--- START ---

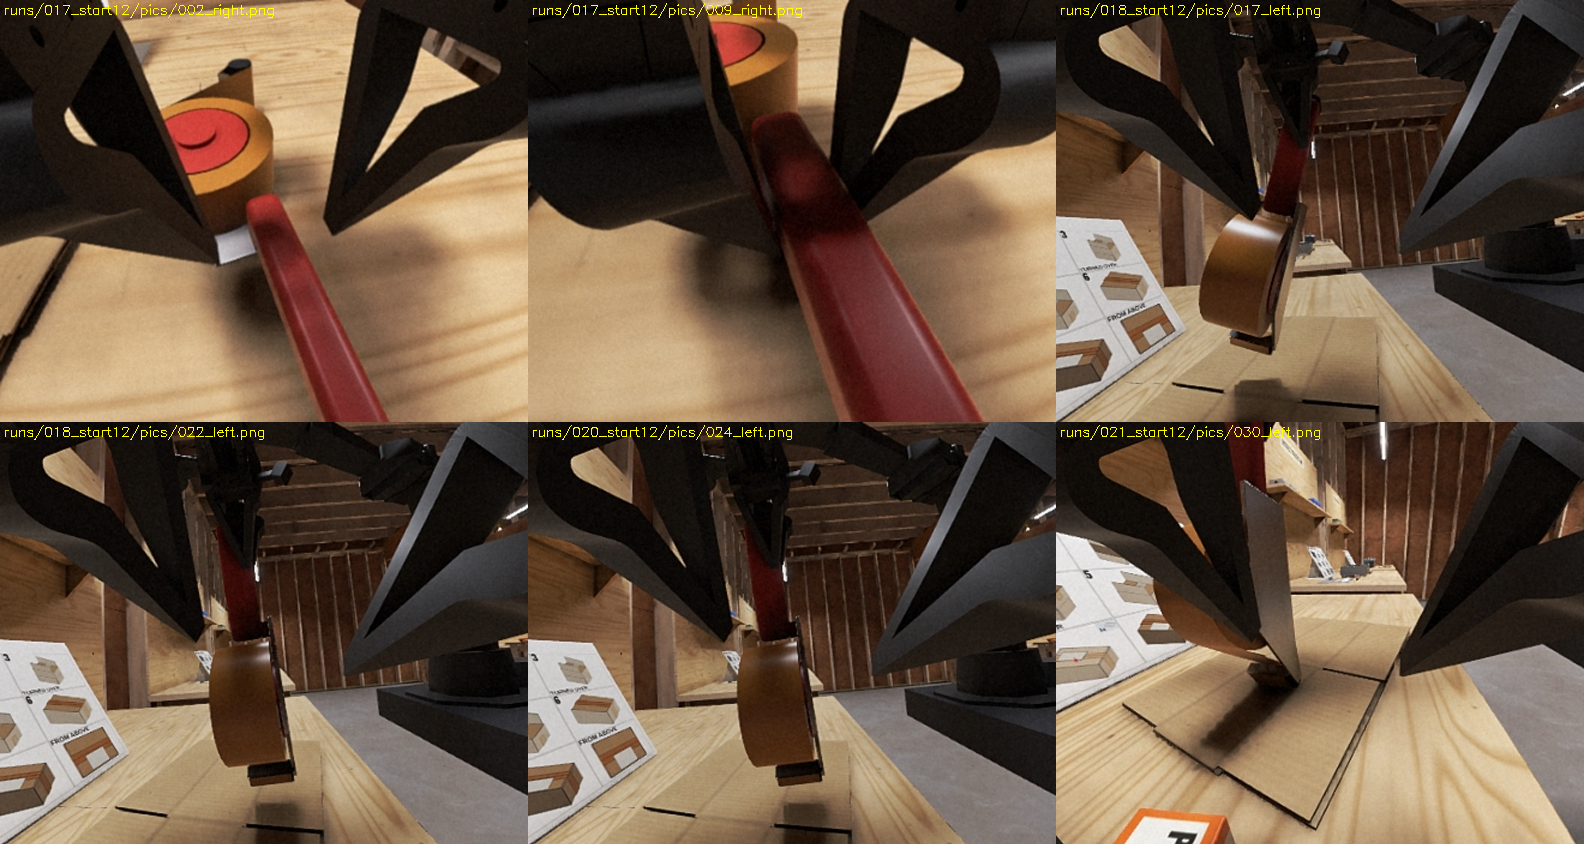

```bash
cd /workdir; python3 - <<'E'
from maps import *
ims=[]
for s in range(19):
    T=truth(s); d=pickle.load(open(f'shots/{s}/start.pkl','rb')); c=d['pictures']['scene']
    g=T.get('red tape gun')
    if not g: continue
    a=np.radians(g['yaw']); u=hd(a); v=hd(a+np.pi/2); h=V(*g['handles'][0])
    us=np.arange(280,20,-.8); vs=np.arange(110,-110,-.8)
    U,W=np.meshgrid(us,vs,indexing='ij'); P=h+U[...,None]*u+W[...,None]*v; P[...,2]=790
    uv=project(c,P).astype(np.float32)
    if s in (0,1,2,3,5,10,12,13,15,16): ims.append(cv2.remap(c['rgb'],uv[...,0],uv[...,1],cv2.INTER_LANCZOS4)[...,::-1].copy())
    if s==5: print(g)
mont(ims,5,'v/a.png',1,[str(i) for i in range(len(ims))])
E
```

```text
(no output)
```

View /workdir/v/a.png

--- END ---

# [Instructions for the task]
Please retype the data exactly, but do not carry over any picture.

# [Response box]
```bash
cd /workdir; python3 - <<'E'
from maps import *
ims=[]
for s in range(19):
    T=truth(s); d=pickle.load(open(f'shots/{s}/start.pkl','rb')); c=d['pictures']['scene']
    g=T.get('red tape gun')
    if not g: continue
    a=np.radians(g['yaw']); u=hd(a); v=hd(a+np.pi/2); h=V(*g['handles'][0])
    us=np.arange(280,20,-.8); vs=np.arange(110,-110,-.8)
    U,W=np.meshgrid(us,vs,indexing='ij'); P=h+U[...,None]*u+W[...,None]*v; P[...,2]=790
    uv=project(c,P).astype(np.float32)
    if s in (0,1,2,3,5,10,12,13,15,16): ims.append(cv2.remap(c['rgb'],uv[...,0],uv[...,1],cv2.INTER_LANCZOS4)[...,::-1].copy())
    if s==5: print(g)
mont(ims,5,'v/a.png',1,[str(i) for i in range(len(ims))])
E
```

```text
(no output)
```

View /workdir/v/a.png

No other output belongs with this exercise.